Nangan was most prolific in the 1970s and 1980s, fulfilling commissions from Western Australian art dealer Mary Macha for three exhibitions held in between 1981 and 1983. His work is included in major Australian collections including the National Gallery of Australia (Canberra), the National Museum of Australia (Canberra), the Australian Institute of Aboriginal and Torres Strait Islander Studies (Canberra), the Art Gallery of Western Australia (Perth), the Berndt Museum of Anthropology (Perth) and Edith Cowan University (Perth) .

=== Incised pearl shells ===
Nangan was familiar with the Riji - the pearl shell and cloth ceremonial insignia traditionally worn by Aboriginal men from his Country. Riji influenced the incised pearl shells he created during the 1950s and 1960s, such as Pearl shell with a variety of Australian flora, fauna and figures including a winged female spirit.

=== Pencil and watercolour drawings ===

Nangan's determination to preserve and pass on his knowledge through his drawings resulted in approximately 600 being produced over three decades. The first of these were possibly produced through contact with anthropologist Helmut Petri who obtained some of Nangan's drawings in the mid-1950s and believed they were his first naturalistic works on paper.

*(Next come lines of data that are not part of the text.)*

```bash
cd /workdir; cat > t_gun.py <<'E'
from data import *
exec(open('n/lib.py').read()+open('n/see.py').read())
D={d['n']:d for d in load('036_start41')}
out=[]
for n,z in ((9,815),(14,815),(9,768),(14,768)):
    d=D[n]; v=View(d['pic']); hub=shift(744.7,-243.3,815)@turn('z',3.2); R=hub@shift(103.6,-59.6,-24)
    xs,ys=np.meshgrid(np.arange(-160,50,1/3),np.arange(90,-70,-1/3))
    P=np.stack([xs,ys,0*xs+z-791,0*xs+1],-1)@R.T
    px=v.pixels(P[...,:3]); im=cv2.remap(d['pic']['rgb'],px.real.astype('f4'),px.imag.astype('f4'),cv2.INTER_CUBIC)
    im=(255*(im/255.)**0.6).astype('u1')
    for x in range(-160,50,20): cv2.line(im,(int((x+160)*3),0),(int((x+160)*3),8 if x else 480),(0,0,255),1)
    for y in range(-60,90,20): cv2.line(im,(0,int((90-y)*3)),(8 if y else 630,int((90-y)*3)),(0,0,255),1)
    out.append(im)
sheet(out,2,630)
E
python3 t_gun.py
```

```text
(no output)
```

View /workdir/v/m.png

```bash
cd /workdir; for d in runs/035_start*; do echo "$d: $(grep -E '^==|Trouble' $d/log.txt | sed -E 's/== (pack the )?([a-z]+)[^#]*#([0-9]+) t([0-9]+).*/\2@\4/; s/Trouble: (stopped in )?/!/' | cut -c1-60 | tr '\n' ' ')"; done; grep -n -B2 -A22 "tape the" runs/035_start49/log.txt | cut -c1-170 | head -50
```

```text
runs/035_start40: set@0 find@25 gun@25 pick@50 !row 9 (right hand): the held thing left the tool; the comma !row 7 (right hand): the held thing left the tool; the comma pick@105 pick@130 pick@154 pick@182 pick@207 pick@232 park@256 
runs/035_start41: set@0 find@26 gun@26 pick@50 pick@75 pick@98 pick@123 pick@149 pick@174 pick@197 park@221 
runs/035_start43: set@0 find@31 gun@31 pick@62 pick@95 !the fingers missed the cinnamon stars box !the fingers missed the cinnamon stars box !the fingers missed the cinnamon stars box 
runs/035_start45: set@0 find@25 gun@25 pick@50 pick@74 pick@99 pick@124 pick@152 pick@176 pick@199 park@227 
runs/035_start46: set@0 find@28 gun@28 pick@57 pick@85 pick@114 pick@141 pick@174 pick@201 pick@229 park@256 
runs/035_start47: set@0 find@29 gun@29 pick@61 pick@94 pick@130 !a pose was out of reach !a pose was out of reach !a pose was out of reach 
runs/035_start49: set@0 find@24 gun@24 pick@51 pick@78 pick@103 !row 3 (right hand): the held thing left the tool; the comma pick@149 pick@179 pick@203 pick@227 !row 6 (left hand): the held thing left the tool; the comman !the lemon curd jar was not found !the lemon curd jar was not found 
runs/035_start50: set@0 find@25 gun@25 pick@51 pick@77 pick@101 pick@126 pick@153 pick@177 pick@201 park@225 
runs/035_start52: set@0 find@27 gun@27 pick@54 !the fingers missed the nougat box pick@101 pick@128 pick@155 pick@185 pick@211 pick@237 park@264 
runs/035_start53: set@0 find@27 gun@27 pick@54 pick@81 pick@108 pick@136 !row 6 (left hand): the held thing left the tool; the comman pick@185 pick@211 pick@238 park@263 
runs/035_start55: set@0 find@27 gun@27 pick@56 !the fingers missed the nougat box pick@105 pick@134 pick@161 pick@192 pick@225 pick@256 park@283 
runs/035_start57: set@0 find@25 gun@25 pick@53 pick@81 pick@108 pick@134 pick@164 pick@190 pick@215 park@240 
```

Nangan mostly used a soft lead pencil to outline and shade the characters and landforms depicted, reserving bright colour and washes to highlight important features such as body decoration, weaponry and vegetation. The characters are human or animal, although both can possess powers of transmutation. Rocks, trees and other natural features are also coloured as they, too, are central to the events depicted.

Nangan was known to have produced many iterations of the same drawing. In some margins, he would draw a tiny insect or animal which was a mnemonic device for him to recall the key themes in the work. However, when Nangan's works were prepared for sale, the pages of the sketchbooks were often separated and the margins cut off, severing a vital link between a drawing and any transcribed explanation.

Examples of Nangan's pencil and watercolour drawings are:
- Nyinerri - The Law Leader (National Gallery of Australia)
- Sketchbook of drawings of the Nyikina people (National Museum of Australia)
- Parrbul (The sea woman) (The Art Gallery of Western Australia)

== Publications ==
Although unable to read or write English, Nangan's stories are published in two books. Joe Nangan’s Dreaming (1976) is co-authored by Nangan and Hugh Edwards, as is the story of Bera, the Sun Maidens which was included in a volume of short stories called Daughters of the Sun (1994).

== Order of Australia ==
Nangan was awarded a Medal of the Order of Australia in June 1987 for service to the arts and to Aboriginal heritage.

==Death==
Butcher Joe Nangan died on 21 January 1989 in Broome where he was buried.